Autor do livro ‘Não há mundo seguro sem ciência: a luta de um cientista contra as pseudociências’ (Editora Paraquedas), o químico Luiz Carlos Dias aponta que, após a pandemia, surgiram diversas revistas científicas “predatórias”, de baixo nível e sem revisão por pares, com o propósito de dar espaço para publicações de tom negacionista.

Ele reconhece que é difícil, para o público em geral, identificar um periódico assim. Mas, alguns deixam o viés muito claro, como é o caso do artigo investigado, que usa as primeiras linhas para questionar as vacinas e a própria pandemia de covid-19. “Não se pode levar a sério algo que já começa com essa tendência”, diz.

Segundo ele, é a partir de publicações assim que, futuramente, aparecem pessoas oferecendo tratamentos para desintoxicar o corpo desses elementos supostamente tóxicos, como os tratamentos de “detox vacinal” e “reversão vacinal”.

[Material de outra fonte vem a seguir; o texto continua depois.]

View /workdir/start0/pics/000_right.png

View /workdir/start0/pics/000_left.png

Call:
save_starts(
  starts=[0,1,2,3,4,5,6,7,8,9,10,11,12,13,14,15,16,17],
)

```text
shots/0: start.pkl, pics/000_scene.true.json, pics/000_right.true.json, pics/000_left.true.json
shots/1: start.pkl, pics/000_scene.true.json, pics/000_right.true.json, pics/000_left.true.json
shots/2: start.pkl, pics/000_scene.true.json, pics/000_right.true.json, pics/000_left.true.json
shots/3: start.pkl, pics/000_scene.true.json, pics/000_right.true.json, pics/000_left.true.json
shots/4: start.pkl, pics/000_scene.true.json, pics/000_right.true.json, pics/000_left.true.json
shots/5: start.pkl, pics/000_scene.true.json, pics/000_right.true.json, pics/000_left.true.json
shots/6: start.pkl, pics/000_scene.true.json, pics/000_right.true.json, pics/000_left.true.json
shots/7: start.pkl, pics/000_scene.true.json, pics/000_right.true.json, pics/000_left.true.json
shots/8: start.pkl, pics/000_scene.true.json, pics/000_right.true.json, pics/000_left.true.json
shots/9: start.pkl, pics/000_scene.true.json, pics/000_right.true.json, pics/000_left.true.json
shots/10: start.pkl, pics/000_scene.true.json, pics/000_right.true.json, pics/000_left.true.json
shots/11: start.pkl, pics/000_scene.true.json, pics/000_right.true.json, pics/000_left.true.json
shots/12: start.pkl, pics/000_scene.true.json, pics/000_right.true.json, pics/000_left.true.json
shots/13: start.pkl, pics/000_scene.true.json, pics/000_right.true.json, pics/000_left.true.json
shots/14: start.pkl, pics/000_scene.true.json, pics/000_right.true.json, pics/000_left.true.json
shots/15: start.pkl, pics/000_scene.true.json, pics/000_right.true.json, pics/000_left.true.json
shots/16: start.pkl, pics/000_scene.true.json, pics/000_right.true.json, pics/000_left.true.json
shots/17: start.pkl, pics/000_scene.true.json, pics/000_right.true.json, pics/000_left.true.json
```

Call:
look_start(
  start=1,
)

Isabella Ballalai, da SBIm, diz que as pessoas precisam se atentar a questões práticas, como a ausência ou baixíssimo número de óbitos relacionados de fato à vacina. Ela lembra que, apesar de conteúdos negacionistas viralizarem nas redes, os brasileiros, em sua maioria, acreditam e confiam nas vacinas. “É uma minoria que acredita nisso e segue, são os que são impactados e se informam apenas pelas mídias sociais. Mas, 90% dos brasileiros ainda têm a televisão como a principal fonte de informação. Então, quando elas se vêem em risco, ou um parente em risco, elas tomam a vacina”, diz.

De acordo com o Ministério da Saúde, 522.186.952 de doses de vacina contra a covid-19 já foram aplicadas no Brasil até 29 de outubro de 2024.